This darkness is all completely unbeknownst to the L and M cones. In their little view of the electromagnetic spectrum (above 470 nm), the yellow ink looks a whole lot like white. And note that the amount of light seen by the M cones is pretty much the same as the amount of light seen with the L cones

So, that, my friends, is what the spectrum of yellow looks like. By the way, the CIELAB (L*a*b*) value is 94.04, -6.07, 116.18.

Example 2

For my next encore, I show the spectrum of a hypothetical yellow LED. I say hypothetical because this isn't an actual measurement, or even a typical measurement provided by the manufacturer. I started with the spectrum of an amber LED, fit a Lorentzian function to it, and then adjusted the wavelength and width just a little to make it the same color as the yellow ink. The CIELAB value of the hypothetical yellow LED is 94.04, -5.99, 116.19. By fudging the LED a little, I got the color within a tenth of a deltaE. 

The spectrum of a yellow LED, along with the sensors in the eye

One thing I should mention about the graph. I scaled the plot of the LED by a factor of about four, just to make it fit with the rest of the plots. In terms of the real real world, I turned up the LED so that in one narrow range of the spectrum it was about four times as bright as the ink, but on the whole, the color -- what the human eye would see -- was nearly identical.

Once again, we see that the amount of light that is seen by the S cone is minimal. The light from the yellow LED is seen in the L and M cones, and in something like equal measure.

So, forget what you learned in that last section. This is the true spectrum of the color yellow. It is a slice out of the yellow part of the rainbow.

Example 3

For my second encore, I will perform the same act of creation of a color that looks indistinguishable from the yellow ink.
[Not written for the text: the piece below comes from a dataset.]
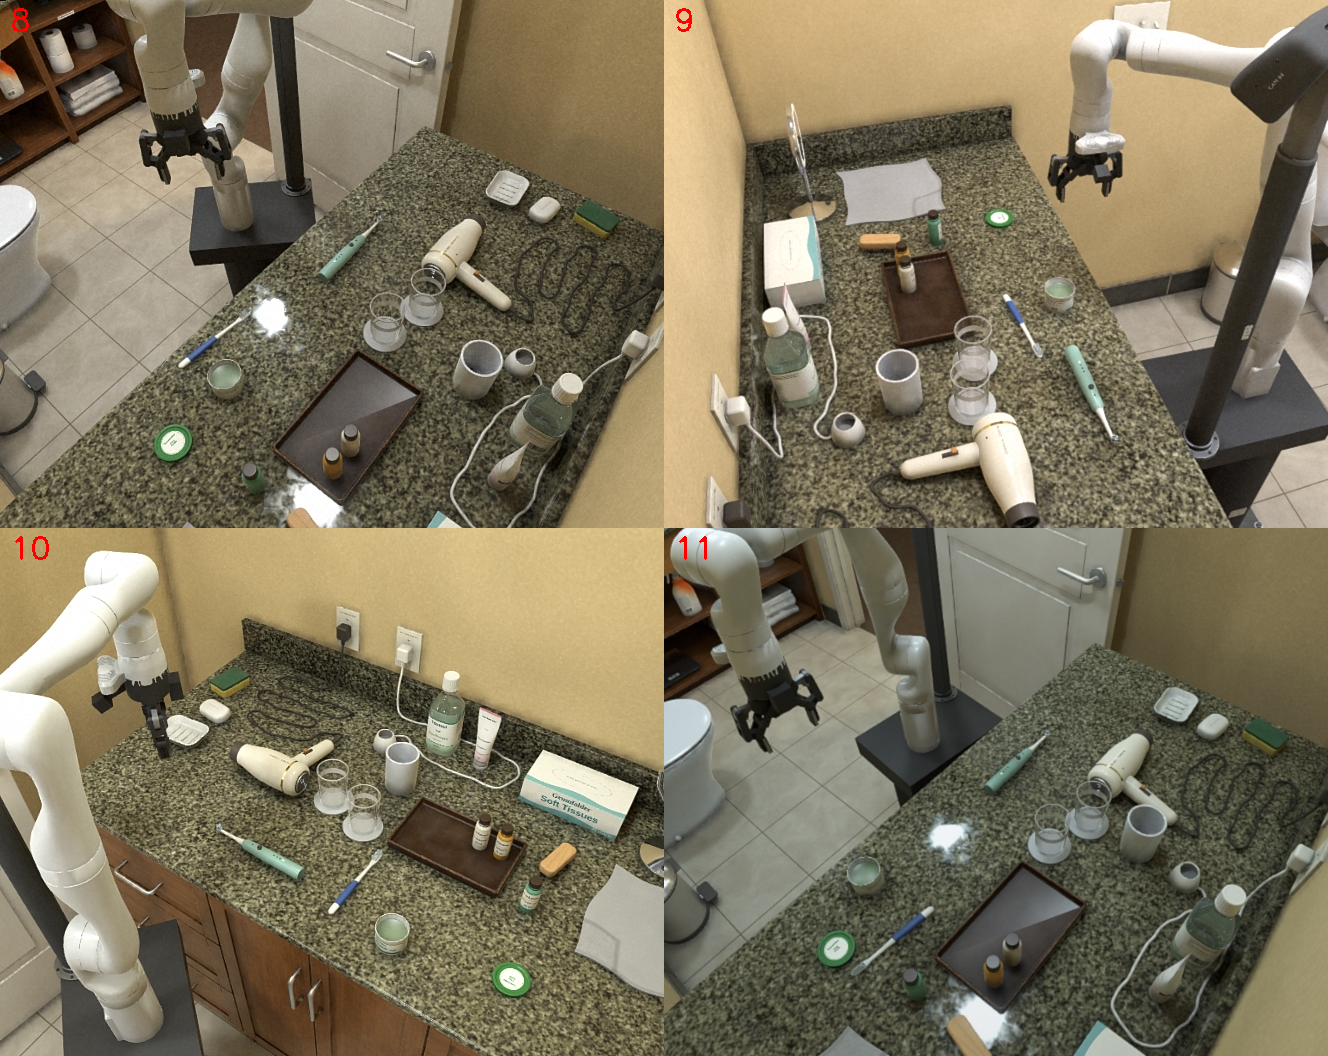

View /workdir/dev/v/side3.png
This time, I will do it with not one, but with the heretofore unimaginable quantity of two LEDS!  From my bag of hypothetical LEDs, I draw a red and a green LED, and mix the light emitted from them. I used an ordinary whisk, but you could certainly use a Kitchen Aid. You can plainly see the peak emission of the LEDs at 555 nm and at 640 nm. 

The spectrum of a mix of red and green LEDs, along with the sensors in the eye

By a small act of hypotheticalry, I managed to adjust wavelength and peak width of these two LEDs so as to get these two LEDs to emit light with CIELAB value of 94.04, -6.05, 116.55. I will admit that I did not get quite as close to the original color of the yellow ink. I got tired of futzing with the hypothetical parameters of the hypothetical LEDs. But, the colors are still close enough to call a really darn good match. And it really could have been perfect if I wasn't so darn lazy.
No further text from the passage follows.